Led by the World Biogas Association (WBA), Anaerobic Digestion and Bioresources Association (ADBA), the Coalition for Renewable Natural Gas, Eurogas, and the European Biogas Association (EBA), the signatories represent economic operators globally responsible for the production, trading and consumption of renewable gaseous fuels and their derivatives.

The GHG Protocol is the world’s leading standard for measuring and managing greenhouse gas emissions.

Widely used by businesses, governments, and organisations globally, it provides a framework for tracking, reporting and reducing emissions. Its influence shapes corporate climate strategies and drives accountability in emission reduction efforts.

Renewable gases and their derivatives are necessary to decarbonise industry, transport and buildings. To facilitate their rapid deployment, a market-based approach is required to overcome any economic, technical and environmental barriers and inefficiencies arising from the requirement of a physical (local) connection.

As the Corporate Standard of the GHG Protocol is being revised, the signatories urge its governance bodies to include such an approach in the Scope 1 inventory, for both fuel and feedstock applications.

Since the withdrawal of the former Scope 2 Guidance Annex, market actors are lacking a framework giving them certainty to invest, and the August 2023 ‘Interim Update on Accounting for Biomethane Certificates’ has not provided clear steering.

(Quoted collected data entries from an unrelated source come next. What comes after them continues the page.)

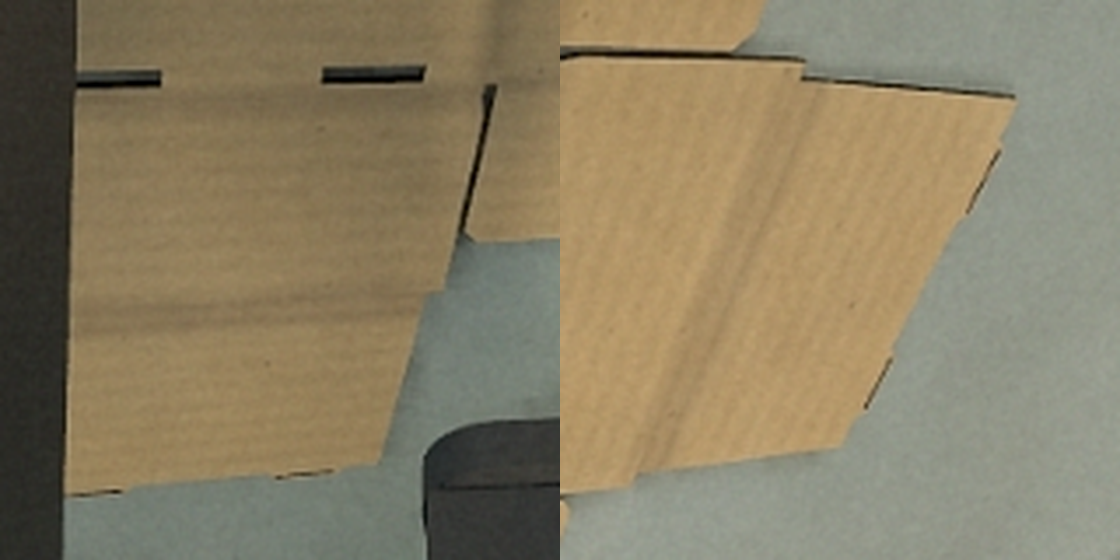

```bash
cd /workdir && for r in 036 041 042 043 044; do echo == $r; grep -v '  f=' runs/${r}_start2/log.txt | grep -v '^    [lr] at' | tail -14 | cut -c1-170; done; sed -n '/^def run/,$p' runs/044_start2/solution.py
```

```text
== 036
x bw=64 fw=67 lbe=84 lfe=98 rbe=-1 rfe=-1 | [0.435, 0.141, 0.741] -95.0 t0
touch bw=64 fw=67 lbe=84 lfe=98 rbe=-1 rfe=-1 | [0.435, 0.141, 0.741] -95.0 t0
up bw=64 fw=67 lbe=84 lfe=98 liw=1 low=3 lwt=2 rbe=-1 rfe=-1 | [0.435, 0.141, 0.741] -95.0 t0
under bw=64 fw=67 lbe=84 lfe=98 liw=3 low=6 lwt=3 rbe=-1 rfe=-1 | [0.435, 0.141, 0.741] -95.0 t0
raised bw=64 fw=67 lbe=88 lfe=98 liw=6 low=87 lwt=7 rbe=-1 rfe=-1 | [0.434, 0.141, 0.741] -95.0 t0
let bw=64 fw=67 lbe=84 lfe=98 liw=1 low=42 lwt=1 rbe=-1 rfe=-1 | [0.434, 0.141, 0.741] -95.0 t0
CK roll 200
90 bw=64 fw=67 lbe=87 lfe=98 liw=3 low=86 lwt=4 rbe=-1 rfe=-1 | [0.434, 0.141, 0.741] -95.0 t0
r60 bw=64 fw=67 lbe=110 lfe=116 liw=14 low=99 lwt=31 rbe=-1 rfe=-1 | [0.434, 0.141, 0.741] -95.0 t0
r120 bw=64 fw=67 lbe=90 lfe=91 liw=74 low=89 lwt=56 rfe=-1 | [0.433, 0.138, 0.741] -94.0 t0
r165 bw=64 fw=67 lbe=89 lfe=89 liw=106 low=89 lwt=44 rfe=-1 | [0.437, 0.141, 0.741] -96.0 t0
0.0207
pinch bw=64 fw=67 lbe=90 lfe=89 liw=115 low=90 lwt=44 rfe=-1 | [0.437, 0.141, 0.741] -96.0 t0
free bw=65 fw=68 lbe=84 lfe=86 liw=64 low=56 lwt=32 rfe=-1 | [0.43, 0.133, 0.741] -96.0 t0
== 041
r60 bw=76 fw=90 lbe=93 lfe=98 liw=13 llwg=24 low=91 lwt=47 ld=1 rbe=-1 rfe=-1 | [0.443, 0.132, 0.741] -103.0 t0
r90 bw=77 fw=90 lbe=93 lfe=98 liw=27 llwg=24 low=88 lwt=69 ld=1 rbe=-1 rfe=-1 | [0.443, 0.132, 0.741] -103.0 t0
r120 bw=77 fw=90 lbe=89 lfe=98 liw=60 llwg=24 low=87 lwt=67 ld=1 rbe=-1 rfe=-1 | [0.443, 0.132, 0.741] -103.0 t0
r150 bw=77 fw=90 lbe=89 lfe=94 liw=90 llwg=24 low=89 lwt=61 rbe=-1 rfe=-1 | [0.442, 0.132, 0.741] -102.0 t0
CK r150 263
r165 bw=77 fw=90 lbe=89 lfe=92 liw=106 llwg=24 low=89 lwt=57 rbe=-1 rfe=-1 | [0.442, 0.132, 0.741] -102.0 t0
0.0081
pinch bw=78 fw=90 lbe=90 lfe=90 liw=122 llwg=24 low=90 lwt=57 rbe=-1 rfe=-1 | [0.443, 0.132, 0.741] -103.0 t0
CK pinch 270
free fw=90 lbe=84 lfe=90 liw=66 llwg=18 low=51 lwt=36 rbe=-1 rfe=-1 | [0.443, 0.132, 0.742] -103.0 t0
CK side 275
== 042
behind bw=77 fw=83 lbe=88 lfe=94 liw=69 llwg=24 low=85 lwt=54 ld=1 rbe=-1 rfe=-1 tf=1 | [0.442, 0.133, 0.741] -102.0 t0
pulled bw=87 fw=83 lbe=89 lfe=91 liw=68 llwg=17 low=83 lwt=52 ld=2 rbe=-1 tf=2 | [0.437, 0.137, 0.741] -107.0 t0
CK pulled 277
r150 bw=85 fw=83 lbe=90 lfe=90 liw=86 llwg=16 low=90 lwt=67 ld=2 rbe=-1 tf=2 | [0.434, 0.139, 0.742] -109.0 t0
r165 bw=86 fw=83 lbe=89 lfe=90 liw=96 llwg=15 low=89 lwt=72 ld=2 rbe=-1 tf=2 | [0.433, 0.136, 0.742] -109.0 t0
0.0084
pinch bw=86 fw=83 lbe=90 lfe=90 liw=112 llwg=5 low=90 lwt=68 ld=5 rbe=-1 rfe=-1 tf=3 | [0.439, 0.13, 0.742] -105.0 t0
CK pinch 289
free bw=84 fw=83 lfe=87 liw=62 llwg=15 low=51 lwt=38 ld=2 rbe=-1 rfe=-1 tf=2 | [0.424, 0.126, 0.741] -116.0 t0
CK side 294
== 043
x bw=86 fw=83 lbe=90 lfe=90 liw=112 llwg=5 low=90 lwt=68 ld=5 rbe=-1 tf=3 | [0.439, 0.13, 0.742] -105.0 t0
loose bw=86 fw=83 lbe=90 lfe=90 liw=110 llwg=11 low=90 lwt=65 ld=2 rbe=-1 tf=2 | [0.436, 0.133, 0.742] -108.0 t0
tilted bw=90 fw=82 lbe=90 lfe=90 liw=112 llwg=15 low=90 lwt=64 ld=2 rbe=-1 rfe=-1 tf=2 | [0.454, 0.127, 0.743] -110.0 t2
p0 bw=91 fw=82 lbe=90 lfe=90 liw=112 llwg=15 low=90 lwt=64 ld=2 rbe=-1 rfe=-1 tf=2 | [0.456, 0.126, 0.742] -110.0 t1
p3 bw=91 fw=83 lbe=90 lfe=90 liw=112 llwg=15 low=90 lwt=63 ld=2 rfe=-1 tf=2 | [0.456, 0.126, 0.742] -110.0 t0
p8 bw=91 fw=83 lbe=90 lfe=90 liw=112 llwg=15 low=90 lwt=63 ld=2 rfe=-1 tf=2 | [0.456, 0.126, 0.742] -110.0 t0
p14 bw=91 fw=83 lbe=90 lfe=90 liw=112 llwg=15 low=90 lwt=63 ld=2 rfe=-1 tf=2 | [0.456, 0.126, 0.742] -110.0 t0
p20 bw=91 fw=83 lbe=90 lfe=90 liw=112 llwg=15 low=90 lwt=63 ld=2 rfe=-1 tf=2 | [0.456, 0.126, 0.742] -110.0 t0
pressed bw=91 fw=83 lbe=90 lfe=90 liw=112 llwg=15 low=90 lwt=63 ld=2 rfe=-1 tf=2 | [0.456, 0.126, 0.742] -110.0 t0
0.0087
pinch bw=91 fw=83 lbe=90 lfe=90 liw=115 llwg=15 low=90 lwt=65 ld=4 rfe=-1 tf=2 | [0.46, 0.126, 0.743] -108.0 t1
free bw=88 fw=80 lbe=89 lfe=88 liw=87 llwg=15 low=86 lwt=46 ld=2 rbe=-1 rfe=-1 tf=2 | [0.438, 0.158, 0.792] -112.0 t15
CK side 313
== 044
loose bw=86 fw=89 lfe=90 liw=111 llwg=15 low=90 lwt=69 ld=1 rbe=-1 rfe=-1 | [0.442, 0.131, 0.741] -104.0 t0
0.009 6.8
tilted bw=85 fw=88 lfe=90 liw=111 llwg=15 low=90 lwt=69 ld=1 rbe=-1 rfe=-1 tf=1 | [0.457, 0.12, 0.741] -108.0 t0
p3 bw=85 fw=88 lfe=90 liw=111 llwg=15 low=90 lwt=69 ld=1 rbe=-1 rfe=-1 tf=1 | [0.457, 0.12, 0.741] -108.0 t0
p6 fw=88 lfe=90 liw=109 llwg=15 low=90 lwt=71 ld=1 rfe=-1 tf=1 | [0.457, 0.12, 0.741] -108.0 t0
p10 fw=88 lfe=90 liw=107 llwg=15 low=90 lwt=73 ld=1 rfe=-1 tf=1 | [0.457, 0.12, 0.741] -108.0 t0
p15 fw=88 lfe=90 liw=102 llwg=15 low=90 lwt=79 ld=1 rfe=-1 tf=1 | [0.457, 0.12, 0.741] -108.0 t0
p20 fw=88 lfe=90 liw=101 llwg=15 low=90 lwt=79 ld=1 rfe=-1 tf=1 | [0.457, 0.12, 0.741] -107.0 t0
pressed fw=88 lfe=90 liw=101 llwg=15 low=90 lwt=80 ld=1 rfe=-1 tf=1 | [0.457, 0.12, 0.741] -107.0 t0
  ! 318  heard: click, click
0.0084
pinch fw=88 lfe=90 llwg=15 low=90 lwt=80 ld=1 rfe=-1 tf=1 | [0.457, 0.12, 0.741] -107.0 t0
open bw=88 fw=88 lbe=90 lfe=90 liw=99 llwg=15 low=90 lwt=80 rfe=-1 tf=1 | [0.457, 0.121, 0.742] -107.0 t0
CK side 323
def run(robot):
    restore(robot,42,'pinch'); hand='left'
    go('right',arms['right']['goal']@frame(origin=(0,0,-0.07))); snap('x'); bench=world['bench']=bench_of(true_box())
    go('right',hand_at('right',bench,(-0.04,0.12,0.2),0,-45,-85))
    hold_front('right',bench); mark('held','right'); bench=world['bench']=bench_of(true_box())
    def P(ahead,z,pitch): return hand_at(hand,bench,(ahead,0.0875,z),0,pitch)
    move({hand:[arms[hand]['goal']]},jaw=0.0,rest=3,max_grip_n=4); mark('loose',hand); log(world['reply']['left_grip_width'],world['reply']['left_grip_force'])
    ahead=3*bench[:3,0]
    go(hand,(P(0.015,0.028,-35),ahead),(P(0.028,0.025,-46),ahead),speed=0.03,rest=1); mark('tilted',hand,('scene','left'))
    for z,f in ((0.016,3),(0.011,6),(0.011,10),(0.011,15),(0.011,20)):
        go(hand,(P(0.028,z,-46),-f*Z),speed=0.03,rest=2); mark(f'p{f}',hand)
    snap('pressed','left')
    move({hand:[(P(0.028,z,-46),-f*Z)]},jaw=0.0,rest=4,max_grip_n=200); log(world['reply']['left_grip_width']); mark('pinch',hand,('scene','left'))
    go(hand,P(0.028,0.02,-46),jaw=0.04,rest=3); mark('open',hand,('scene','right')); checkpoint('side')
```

Additionally, the signatories appeal to the governing bodies to issue an interim statement in the first half of 2025, confirming that ‘robust market instruments for renewable gases will be recognised at the end of the Corporate Standard revision process to support the decarbonisation of industries’. This would provide stakeholders with clarity and confidence, as the development of revised standards can take several years.

Charlotte Morton OBE, Chief Executive of the WBA, emphasised the urgency of the issue.

“The Greenhouse Gas Protocol’s lack of guidance on the use of market-based mechanisms such as biomethane certificates has been suppressing the sector and delaying urgent and meaningful action to reduce global GHG emissions,” she said.

“We cannot afford to wait years for new standards to be developed. The sector needs certainty now to scale up efforts to prevent potent methane emissions while transforming organic wastes into clean, reliable, green gas for heat, power and transport that displaces its fossil equivalents.”